The tone from the capital allocation change seems to indicate that more interesting deals are popping up and the company wants to leave financial flexibility to explore them.
Stephan currently has $450k in cash on hand which isn’t much but this is a business that should rake in some $600k each year and debt financing is probably an option as well. It’s possible they are considering acquisitions that could add anywhere from $1m in revenue to $4-5m in revenue… I would imagine deals of this size would be at fairly attractive multiples and with NOLs, Stephan will not be a cash tax-payer for some time.
(4) Lastly the Sources & Uses of cash analysis…
This is an exercise I like to do with every stock I own or look at…
Cumulatively, from 2016-3Q19, Stephan Co generated $2.4m in cash and spent the majority of it on dividends $2.1m while making a few acquisitions and some buybacks.

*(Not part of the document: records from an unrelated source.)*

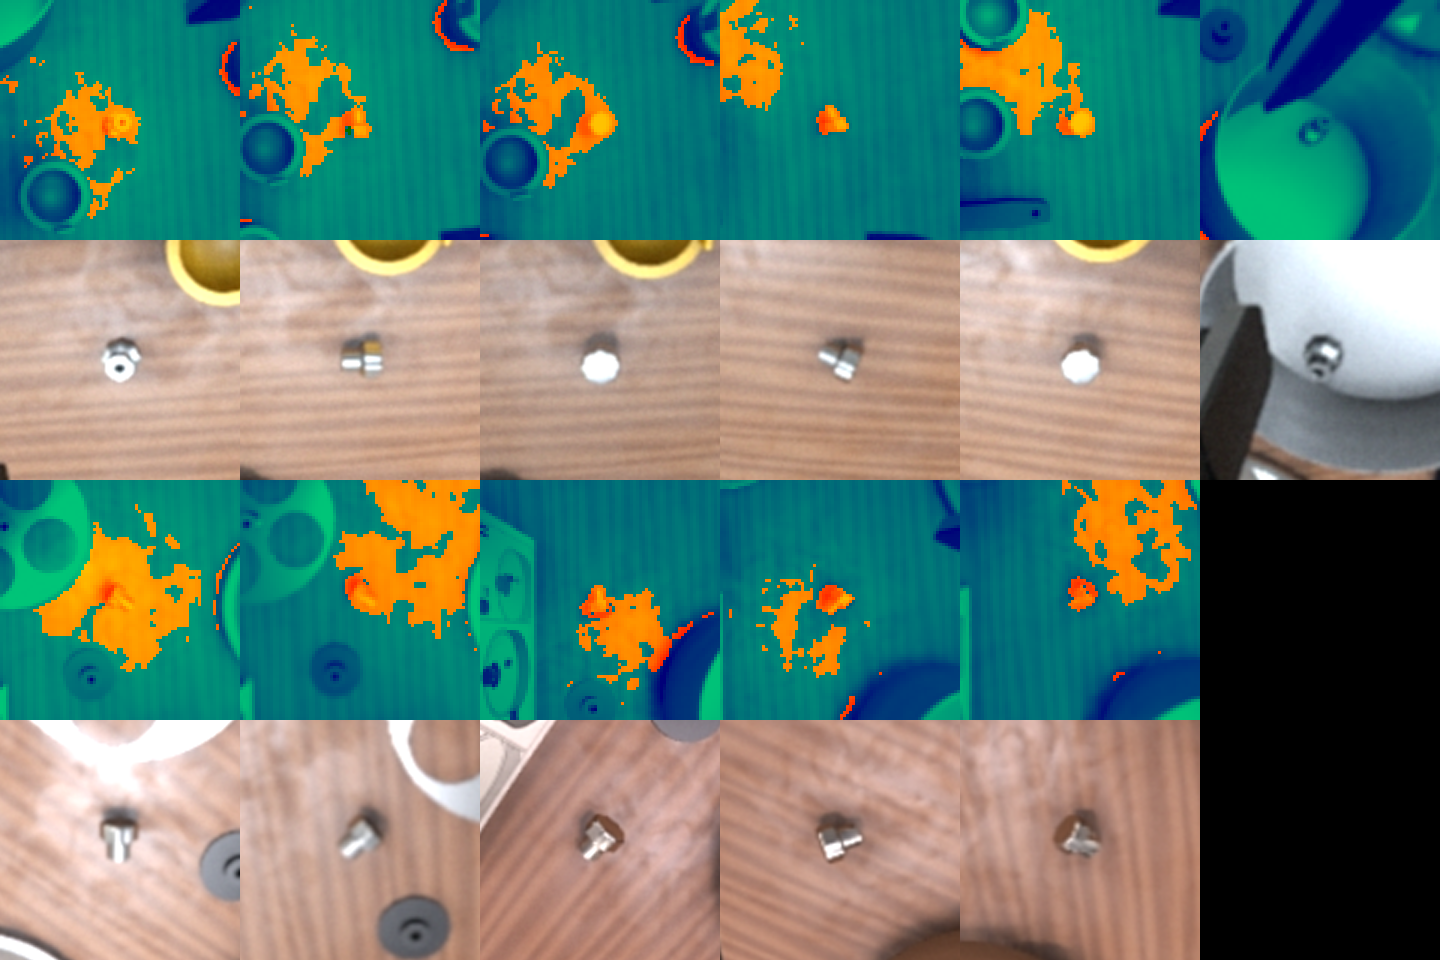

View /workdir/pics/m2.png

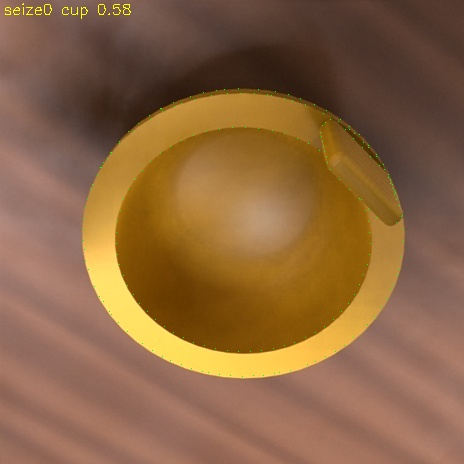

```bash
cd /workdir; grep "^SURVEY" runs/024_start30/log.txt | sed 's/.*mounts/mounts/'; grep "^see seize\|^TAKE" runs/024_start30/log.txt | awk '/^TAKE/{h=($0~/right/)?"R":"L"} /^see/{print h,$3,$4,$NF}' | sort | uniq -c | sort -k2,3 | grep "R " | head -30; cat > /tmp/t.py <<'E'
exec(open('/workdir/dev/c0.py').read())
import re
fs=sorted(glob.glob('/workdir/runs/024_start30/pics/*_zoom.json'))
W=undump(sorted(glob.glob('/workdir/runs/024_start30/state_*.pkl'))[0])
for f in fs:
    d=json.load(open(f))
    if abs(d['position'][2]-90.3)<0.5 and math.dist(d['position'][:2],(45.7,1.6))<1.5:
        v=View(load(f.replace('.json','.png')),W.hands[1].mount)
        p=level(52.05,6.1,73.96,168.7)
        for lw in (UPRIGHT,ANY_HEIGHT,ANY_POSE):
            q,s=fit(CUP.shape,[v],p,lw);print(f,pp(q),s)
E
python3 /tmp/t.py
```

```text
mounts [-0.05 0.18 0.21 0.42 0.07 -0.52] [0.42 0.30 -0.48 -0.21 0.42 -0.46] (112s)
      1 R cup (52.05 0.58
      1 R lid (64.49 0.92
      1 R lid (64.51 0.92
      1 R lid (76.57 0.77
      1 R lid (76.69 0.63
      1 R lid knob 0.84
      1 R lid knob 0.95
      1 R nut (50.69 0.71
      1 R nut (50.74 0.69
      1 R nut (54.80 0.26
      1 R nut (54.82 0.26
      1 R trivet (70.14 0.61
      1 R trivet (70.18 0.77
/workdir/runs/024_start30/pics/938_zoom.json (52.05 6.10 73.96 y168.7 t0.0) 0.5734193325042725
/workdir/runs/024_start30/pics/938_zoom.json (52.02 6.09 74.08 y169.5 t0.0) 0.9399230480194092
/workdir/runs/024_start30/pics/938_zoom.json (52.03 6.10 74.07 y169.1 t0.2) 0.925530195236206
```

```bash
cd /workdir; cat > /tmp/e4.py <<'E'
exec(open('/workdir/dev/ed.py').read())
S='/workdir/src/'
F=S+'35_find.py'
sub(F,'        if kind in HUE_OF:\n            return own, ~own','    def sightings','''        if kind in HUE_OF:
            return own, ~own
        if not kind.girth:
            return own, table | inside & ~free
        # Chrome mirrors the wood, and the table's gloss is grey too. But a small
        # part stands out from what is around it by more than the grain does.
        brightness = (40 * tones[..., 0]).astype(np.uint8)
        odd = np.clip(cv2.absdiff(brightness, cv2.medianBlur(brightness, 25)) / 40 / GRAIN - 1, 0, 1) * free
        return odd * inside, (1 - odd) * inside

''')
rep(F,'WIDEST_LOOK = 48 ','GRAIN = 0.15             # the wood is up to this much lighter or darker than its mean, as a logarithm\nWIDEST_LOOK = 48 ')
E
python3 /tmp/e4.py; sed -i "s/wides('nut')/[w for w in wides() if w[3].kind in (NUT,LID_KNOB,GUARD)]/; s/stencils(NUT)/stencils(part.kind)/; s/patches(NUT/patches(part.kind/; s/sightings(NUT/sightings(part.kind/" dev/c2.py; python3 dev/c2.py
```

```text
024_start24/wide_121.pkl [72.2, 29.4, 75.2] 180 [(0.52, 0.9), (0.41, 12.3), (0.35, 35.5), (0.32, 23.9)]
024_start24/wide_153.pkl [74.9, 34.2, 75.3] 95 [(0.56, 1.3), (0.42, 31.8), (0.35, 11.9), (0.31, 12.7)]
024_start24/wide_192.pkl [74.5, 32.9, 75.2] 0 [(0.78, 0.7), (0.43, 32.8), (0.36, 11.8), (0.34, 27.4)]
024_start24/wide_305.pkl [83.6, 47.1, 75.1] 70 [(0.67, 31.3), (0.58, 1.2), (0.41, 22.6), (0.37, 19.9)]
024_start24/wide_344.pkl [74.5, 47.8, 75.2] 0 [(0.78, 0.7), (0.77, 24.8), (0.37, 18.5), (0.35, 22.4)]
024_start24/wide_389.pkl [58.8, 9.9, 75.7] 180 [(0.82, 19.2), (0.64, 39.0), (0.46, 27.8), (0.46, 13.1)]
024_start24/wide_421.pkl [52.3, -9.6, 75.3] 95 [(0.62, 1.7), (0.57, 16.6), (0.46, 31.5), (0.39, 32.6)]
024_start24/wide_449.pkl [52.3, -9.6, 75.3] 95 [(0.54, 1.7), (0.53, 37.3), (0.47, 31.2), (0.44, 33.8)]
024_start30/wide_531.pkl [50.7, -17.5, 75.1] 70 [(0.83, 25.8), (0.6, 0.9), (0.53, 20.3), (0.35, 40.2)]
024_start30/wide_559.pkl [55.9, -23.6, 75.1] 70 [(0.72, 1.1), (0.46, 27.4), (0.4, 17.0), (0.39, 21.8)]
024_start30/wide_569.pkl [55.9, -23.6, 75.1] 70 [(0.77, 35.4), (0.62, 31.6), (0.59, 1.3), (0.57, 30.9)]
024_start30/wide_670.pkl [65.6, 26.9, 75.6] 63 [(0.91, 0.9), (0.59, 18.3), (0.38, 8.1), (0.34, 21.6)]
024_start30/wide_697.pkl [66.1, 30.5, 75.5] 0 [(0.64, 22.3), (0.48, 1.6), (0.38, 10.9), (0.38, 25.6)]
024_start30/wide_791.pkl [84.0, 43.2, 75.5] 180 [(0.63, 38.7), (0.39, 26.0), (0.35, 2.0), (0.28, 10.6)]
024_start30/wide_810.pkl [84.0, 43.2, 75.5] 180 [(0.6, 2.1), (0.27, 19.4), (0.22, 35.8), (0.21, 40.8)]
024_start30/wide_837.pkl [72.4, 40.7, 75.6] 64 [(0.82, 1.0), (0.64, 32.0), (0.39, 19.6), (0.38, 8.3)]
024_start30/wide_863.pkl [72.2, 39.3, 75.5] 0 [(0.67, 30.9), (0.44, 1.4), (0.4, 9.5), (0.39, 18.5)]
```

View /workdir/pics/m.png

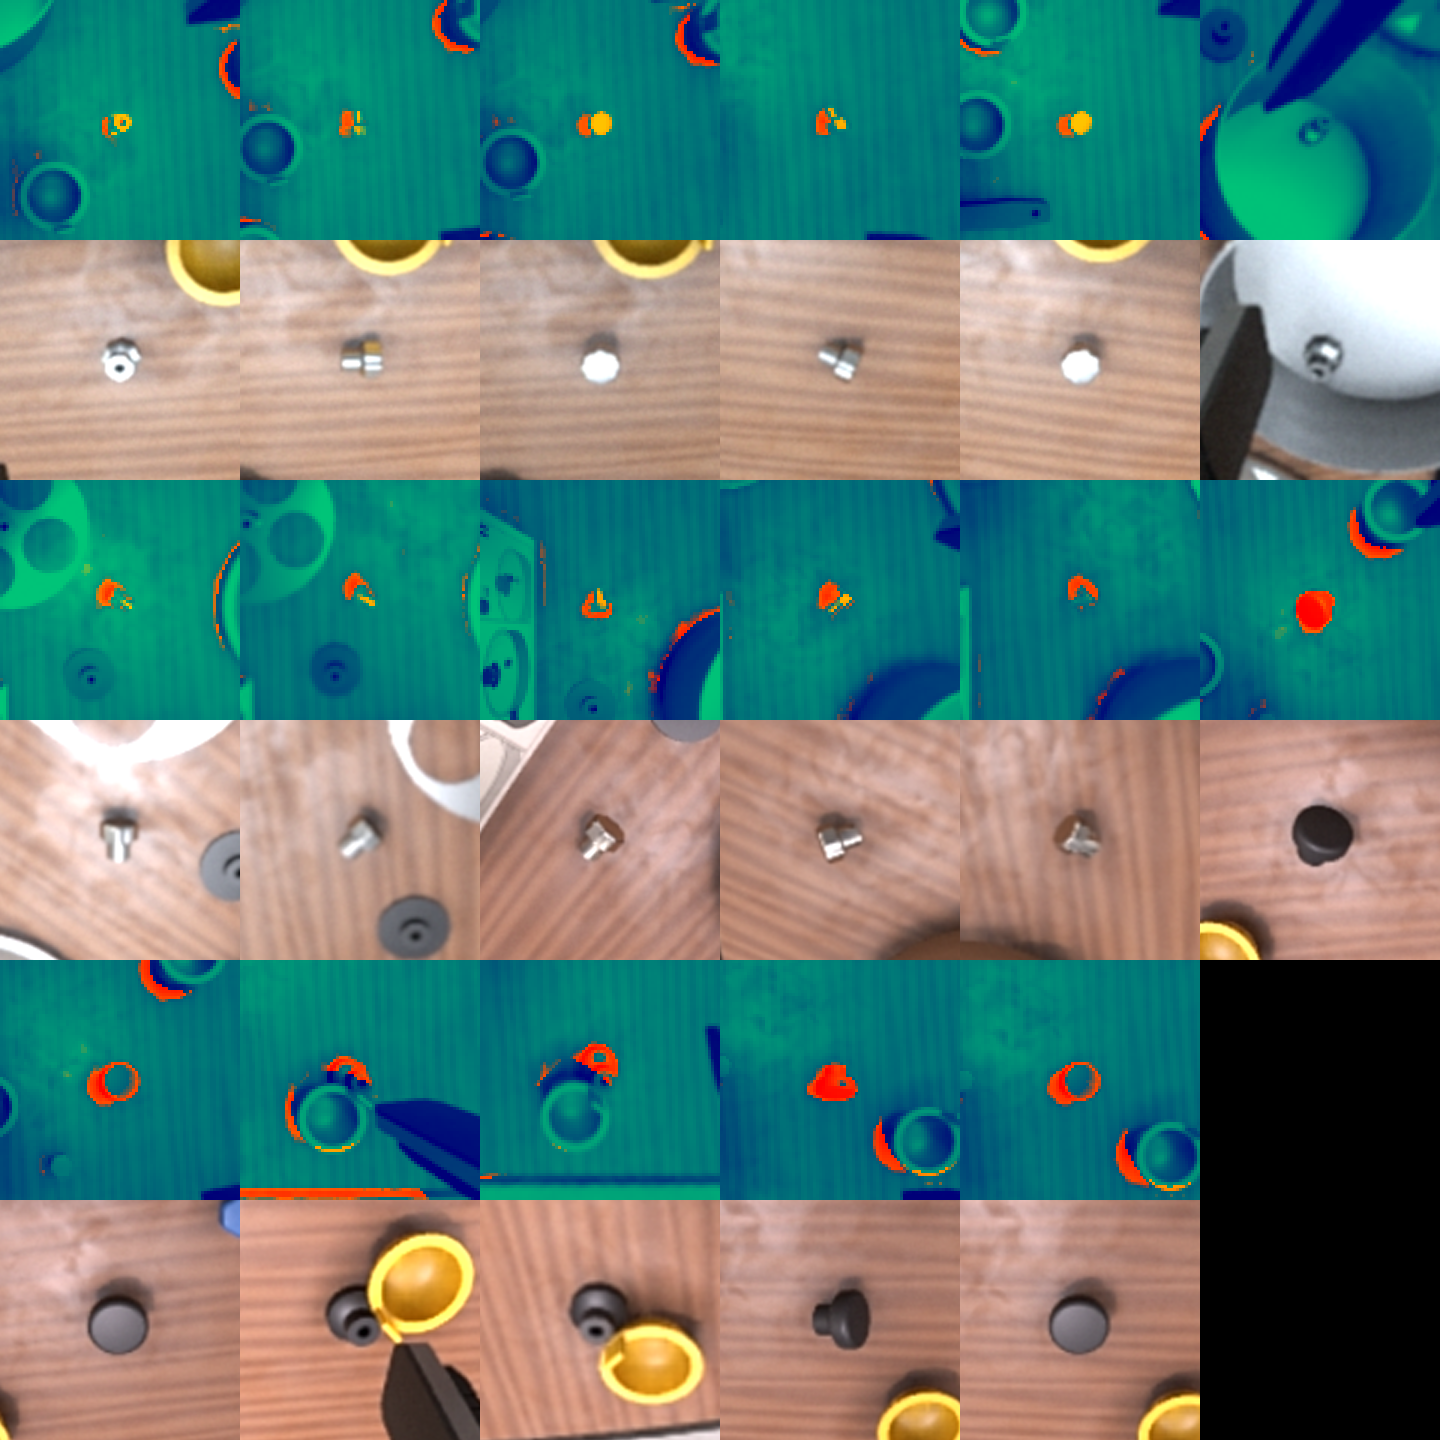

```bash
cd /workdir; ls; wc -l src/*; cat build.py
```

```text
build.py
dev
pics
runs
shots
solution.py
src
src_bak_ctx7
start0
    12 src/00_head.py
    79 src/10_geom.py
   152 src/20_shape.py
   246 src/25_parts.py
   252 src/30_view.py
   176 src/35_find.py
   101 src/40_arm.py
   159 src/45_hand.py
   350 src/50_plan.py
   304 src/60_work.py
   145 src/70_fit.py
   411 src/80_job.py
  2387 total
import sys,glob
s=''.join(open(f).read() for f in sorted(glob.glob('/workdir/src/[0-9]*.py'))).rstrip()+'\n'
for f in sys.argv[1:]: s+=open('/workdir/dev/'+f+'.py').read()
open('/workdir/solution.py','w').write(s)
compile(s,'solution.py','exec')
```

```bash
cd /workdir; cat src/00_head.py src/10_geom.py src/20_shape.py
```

The cost savings mentioned earlier should help the company get back to earnings = cash flow. Again, this shows me a business where cash accumulates quickly and historically has been used wisely.
What to do now?
I’m inclined to hold this stock. At $2, I think the price is probably fair (it’s likely worth between $2 and $2.40 as-is) but with earnings and cash flow that should add 7-10% each year. I trust the board to deploy cash in a smart manner so I’ll watch to see what and when they decide to acquire something.
I would probably add more if this drifted toward the $1.50 mark and look to sell around $3 (unless things change). This is a large holding of mine and has served me well for years… Insiders own a ton of stock and my guess is they’ll pull the right levers to make this work. Plus, this stock tends not to move in-line with the general market which is something I like.